Predictions made by math and science are treated with far less mercy if they are wrong than predictions made by intuition, woo, or “gut feelings”. Just look at the jailed earthquake scientists for an example of this. Or, conversely, Dick Morris has been wrong more times about his political gut feelings than anybody in the world, but still has a job and his predictions are still given credence.

I don’t know if that’s the situation here. Nate Silver is perceived as liberal, and he’s predicting success (in aggregate) for Democrats, who are also perceived as liberal, and so people, particularly conservatives and political hipsters, are skeptical that he’s even using a model.

Conservatives are skeptical because he’s saying something they don’t want to hear (and of course liberals like the fact that he’s saying something they approve of), and I think a lot of political reporters resent the fact that he’s making predictions based just about entirely on polls and hard data without a lot of the other speculative bullshit that has come to pass for political reporting. I can’t vouch for Silver’s statistical methods, but they’re a tool that can be used to understand what’s going on. If it’s this or watching a debate and making guesses about what viewers will think about the body language of the candidates, I know what I consider more informative.

I don’t think the criticism in the OP is reasonable. It’s like criticizing a weatherman if he tells you there’s an 80 percent chance of rain and it doesn’t rain. Maybe the station’s weather satellite stinks, or maybe he was right - because even if there’s an 80 percent chance of rain there’s a decent chance it’s not going to rain, and it doesn’t make sense to demand certainty when we can’t know for sure what’s going to happen.

Even if Obama won by taking Florida and losing Ohio we would start to question Silver’s model.

I think one thing that would make me a bit skeptical is if “simpler” models (like a straight average of the polls) performs better. That would at least imply that his weighting and adjusting is not adding value to the predictions.

That would be a more valid criticism than whether or not he ‘calls’ the presidency correctly. At least that’s two events he predicted to be unlikely in the *opposite *directions. (Today he has Ohio at 73% Obama, Florida 64% Romney).

God. Yes. Seriously, I could not agree with this more.

Look, even if you think that Silver is a partisan hack, he’s completely transparent with his methodology, so you can easily go and see exactly what he’s doing and say, “OK, I think you are inappropriately weighting this set of polls” or whatever. It’s not like he’s just making up a bunch of bullshit.

I don’t understand this criticism. Silver also predicted 34/36 2010 Senate races correctly (24 Pubs and 10 Dems), and the two he got wrong were states that elected Dems where his model said Pubs (Colorado and Nevada). Do the people criticizing him now think he was just trying to set everyone up two years ago?

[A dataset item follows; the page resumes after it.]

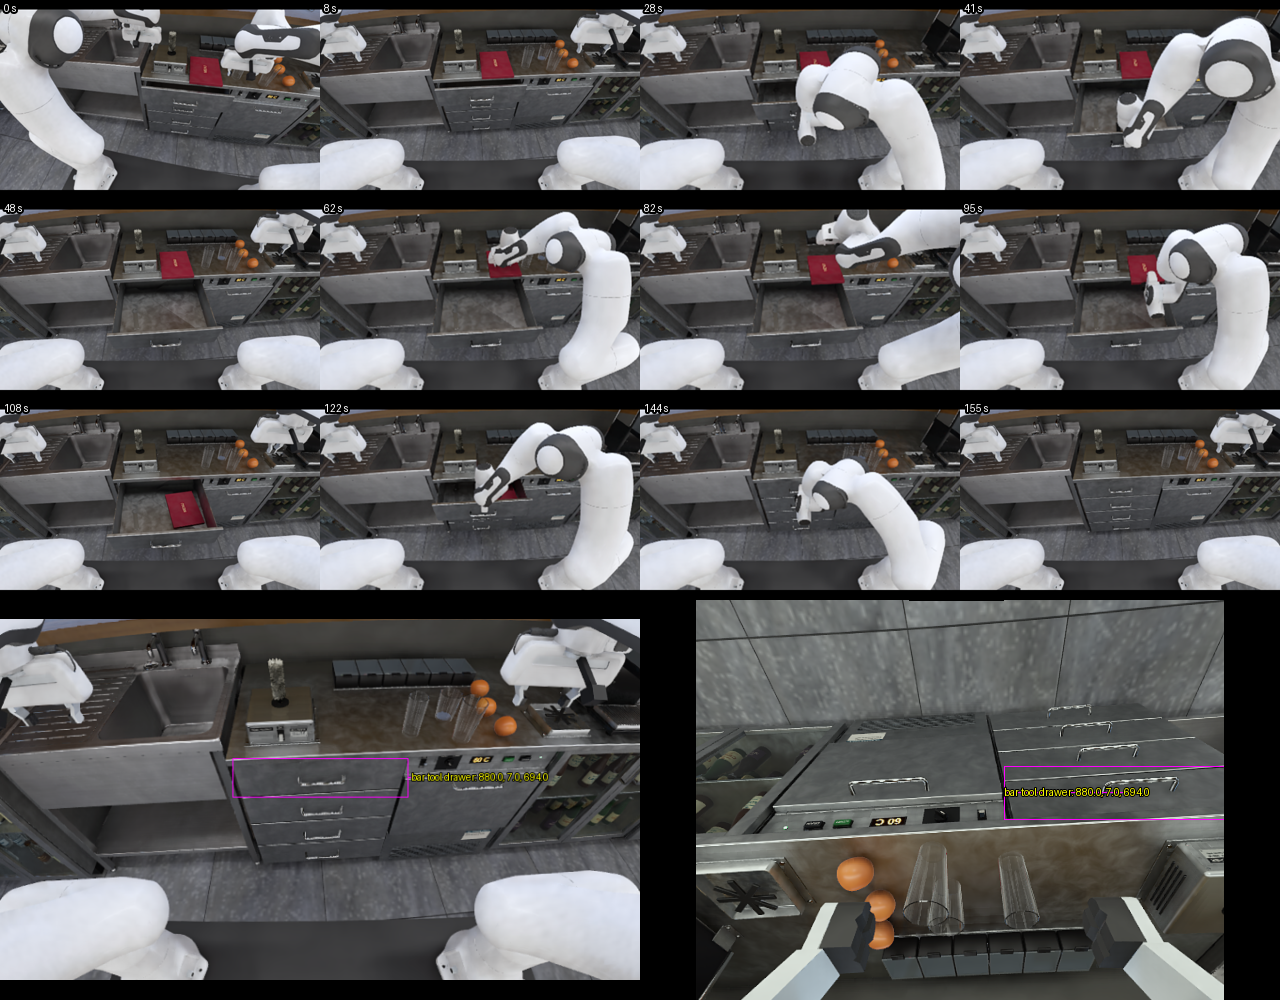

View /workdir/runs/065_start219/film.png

Well, ok, I do understand the criticism. It’s just wrong.

You can’t understand it with your brain. You feel it with your gut.

Do you have a hard link for this? I’m also pretty sick of the constant stream of bullshit about Silver “massaging the numbers in favor of his preferred candidate” and would like something to point people to who are unwilling to investigate his methodology.

Being off the mark consistently in the past. He has a reputation that’s well deserved for accuracy, but I guess it’s possible he could throw this prediction on purpose…for what reason I have no idea.

For me, the least interesting thing from Silver is his odds of Obama winning the election; I find his exploration of the data far more intriguing and thought-provoking. Focusing on the odds is like focusing on how many stars Roger Ebert gives a movie and ignoring his excellent film analysis.